Australia the highlight for Paddys as 2014 online profits rise 17%
Sportsbet Australia business profits up 56% to 52.5m to account for more than 60% of Paddys' total digital profit with non-Aus business up just 3%
Huge growth in its Australia-facing Sportsbet business pushed Paddy Power online profits up 21% for the full-year 2014 with non-Australian business showing more modest 3% growth despite a 17% rise in revenues to 553.5m, the operator reported this morning.
The Irish bookmaker posted solid growth in customer acquisition and staking across the business, with sportsbook net revenues up 17% to 412.9m and egaming and B2B revenues up 18% to 140.5m year-on-year for the period ended 31 December 2014.
Australian online sportsbook stakes were up 15% to 1.9bn and net revenue up 26% to 226.9m, leading to an operating profit of 52.4m, a 56% increase on the previous year with Sportsbet online revenues accounting for almost 60% of Paddy’s total digital revenues during the period.
Excluding Australia, online operating profit grew just 3% to 75.3m, which Paddys attributed to a 3m “headwind” from the introduction of the UK Point of Consumption (PoC) tax in December, plus adverse sports betting results which had a negative gross impact of around 14m.
Sportsbook stakes outside of Australia grew 25% to 2.76bn, however, a one percentage point reduction in margin to 7% meant that net revenues increased by just 7% to 194.2m, falling behind Sportsbet revenues for the first time.
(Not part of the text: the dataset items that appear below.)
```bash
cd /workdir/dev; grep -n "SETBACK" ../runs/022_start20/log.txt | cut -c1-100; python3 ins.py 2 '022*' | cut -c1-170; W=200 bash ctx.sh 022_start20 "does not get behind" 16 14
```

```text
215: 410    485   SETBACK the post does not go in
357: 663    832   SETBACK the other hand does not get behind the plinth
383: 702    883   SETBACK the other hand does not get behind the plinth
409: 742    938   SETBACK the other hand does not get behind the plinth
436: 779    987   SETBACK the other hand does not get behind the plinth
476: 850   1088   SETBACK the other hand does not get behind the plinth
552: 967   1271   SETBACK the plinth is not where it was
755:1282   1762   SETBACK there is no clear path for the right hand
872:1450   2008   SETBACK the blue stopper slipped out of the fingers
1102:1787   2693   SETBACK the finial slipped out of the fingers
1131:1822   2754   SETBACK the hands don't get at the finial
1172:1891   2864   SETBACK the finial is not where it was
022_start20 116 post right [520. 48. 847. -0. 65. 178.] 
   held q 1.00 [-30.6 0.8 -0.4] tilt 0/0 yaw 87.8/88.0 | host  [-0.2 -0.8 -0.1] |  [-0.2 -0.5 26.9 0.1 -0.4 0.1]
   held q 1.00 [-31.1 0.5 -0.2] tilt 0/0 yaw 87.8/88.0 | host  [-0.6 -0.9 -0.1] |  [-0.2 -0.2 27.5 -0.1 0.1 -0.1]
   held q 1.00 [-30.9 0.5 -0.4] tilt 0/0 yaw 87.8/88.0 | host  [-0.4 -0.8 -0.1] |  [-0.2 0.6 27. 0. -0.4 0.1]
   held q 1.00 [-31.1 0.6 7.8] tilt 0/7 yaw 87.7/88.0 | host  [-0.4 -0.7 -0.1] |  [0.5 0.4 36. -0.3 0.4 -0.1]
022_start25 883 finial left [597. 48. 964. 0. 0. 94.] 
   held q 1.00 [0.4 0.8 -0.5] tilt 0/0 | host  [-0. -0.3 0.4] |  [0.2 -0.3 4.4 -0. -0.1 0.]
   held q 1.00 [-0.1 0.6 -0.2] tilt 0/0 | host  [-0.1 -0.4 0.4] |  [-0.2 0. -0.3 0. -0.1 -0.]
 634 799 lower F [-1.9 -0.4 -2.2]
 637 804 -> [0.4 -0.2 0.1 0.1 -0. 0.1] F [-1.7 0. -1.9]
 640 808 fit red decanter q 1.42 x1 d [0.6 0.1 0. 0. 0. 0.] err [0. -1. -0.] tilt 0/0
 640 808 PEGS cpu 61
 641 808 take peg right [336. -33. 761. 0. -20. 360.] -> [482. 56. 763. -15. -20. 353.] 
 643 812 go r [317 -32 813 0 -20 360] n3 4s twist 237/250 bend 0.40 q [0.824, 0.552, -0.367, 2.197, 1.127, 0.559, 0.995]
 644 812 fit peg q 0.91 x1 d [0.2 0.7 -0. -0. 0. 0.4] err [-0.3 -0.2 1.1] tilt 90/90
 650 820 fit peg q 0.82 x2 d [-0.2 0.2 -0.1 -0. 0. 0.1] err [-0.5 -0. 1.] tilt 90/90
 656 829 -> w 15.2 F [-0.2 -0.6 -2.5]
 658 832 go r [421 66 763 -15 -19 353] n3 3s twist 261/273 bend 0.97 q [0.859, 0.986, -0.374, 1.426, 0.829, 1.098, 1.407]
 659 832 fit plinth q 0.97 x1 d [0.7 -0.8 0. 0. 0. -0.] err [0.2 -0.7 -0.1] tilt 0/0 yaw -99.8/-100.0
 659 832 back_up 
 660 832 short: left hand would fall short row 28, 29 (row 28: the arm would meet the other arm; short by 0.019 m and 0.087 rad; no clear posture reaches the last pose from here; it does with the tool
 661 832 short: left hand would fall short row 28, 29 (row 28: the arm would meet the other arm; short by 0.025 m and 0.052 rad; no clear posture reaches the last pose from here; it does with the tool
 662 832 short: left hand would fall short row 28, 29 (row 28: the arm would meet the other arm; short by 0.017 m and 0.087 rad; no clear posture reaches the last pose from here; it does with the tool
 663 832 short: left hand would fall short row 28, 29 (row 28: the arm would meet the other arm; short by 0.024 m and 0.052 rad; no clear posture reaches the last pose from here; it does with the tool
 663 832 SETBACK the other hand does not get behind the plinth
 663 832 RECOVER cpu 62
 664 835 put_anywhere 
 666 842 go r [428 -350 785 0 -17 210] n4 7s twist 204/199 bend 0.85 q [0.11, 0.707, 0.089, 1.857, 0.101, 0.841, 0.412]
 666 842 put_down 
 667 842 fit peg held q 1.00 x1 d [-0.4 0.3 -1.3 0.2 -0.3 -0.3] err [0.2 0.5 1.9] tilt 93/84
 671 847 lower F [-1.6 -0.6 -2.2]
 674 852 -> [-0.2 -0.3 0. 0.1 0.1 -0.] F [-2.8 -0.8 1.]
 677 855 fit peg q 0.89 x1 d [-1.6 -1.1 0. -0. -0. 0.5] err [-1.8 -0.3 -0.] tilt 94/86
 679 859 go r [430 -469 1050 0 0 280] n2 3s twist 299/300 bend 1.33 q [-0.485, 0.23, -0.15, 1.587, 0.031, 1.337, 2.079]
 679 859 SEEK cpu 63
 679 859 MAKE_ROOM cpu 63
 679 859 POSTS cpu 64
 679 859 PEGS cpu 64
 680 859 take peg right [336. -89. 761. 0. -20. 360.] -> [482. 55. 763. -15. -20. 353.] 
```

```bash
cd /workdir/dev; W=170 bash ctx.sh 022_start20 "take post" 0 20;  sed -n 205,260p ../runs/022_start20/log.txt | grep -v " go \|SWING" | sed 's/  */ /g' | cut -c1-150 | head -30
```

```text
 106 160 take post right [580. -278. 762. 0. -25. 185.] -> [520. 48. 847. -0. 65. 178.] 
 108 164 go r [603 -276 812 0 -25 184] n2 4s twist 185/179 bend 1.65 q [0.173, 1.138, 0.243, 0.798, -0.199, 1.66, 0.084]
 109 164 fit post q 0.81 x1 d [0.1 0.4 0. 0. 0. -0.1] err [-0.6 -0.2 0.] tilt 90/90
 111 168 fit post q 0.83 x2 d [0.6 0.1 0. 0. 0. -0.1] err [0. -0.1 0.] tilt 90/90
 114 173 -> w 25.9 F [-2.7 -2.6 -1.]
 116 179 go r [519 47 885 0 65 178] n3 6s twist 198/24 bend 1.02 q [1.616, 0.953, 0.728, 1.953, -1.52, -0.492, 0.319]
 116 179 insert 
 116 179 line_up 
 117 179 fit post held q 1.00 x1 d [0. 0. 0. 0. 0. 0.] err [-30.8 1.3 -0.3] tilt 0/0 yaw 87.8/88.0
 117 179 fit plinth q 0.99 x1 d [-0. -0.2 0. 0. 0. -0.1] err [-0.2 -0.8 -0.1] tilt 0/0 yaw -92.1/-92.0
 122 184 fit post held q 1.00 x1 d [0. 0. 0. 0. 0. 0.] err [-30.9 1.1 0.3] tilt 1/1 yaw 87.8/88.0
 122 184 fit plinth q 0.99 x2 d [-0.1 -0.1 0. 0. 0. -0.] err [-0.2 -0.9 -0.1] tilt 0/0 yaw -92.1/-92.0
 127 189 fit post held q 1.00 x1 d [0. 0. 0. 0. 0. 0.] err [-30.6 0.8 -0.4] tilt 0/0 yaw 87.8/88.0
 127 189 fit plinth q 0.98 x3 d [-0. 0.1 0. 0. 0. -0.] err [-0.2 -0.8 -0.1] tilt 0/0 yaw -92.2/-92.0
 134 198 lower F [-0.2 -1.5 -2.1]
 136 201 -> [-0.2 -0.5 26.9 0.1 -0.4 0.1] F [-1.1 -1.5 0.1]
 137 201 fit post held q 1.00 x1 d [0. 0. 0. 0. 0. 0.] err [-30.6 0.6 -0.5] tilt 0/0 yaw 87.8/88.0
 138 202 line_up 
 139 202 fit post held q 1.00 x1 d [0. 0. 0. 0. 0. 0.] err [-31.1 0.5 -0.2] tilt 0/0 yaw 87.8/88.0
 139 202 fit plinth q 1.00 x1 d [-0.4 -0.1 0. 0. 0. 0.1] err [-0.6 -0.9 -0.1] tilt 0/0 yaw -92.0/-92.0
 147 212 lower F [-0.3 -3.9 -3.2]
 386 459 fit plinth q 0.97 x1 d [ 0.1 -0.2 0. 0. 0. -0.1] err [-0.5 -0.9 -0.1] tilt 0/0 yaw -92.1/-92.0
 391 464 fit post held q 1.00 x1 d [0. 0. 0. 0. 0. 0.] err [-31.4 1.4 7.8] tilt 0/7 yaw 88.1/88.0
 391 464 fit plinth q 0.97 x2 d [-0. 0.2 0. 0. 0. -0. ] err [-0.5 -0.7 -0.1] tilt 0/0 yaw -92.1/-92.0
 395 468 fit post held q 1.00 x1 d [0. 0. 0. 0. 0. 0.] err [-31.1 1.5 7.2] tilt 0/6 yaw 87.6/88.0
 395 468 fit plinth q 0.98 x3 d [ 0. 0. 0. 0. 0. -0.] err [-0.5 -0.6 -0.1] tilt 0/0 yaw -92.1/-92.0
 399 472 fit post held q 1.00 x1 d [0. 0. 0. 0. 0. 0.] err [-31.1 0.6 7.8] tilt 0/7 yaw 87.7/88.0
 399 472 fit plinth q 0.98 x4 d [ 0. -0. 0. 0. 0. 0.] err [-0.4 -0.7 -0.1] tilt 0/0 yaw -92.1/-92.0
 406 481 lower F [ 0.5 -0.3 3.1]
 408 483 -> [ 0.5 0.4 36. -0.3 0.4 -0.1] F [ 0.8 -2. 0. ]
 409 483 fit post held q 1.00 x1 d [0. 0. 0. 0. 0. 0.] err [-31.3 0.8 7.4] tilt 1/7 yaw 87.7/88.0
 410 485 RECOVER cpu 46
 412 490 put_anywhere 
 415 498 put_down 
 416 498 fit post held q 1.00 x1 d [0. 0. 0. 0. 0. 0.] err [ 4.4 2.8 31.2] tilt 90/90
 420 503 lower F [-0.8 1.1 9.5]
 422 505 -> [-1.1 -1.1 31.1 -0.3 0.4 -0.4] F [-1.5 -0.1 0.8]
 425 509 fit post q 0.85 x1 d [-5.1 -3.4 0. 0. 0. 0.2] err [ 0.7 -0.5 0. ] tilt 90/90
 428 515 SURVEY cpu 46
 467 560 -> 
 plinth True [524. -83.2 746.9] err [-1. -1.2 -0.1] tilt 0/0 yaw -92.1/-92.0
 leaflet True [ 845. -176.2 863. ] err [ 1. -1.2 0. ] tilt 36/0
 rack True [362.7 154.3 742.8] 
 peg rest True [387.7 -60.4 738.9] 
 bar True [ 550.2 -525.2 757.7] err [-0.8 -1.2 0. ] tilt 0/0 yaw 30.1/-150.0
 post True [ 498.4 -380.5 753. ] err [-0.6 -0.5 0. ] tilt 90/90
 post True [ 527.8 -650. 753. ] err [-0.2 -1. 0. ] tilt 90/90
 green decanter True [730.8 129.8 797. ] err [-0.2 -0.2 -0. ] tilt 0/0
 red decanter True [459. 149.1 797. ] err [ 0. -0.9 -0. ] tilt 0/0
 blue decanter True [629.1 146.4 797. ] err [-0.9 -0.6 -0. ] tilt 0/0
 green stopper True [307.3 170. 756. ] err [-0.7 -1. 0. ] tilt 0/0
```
UK and Ireland sportsbook stakes were up 18% and new customer acquisitions were up more than a third (39%) compared with last year.
Football customer acquisition was up 31%, actives up 18% and stakes up 16%, and the firm said its core UK and Ireland-facing paddypower.com business “rebounded strongly” in 2014 as it “addressed the competition” that arose as operators “jockeyed to gain scale and momentum” ahead of PoC being introduced.
Paddys said it increased its sportsbook TV advertising share of voice from 5% to 15% during the period, with a particular focus on football, an area in which it acknowledged it was “under-penetrated” and offered a “significant opportunity” for growth.
Mobile accounted for 55% of the operator’s total online revenues, with 77% of active sportsbook users and 45% of egaming customers using mobile in December, despite discontinuing its Roller Casino mobile application.
Paddy Power’s Italy-facing paddypower.it site saw an 85% or 7.9m increase in net revenue last year, but still posted an operating loss of 14.7m.
Paddy’s said that despite having achieved “meaningful” sportsbook market share in Italy, overall market growth “remains slower than expected” with the bookmaker “undertaking a review of the opportunity” in order to better position itself in the market.
Total group net revenues, including the company’s retail division, were up 18% to 881.6m year-on-year, while the company said it would return almost 400m to shareholders through surplus cash and planned debt raising, suggesting it has no plans for M&A activity in the near future.
Paddy Power’s share price was up almost 10% to 72.90 this morning.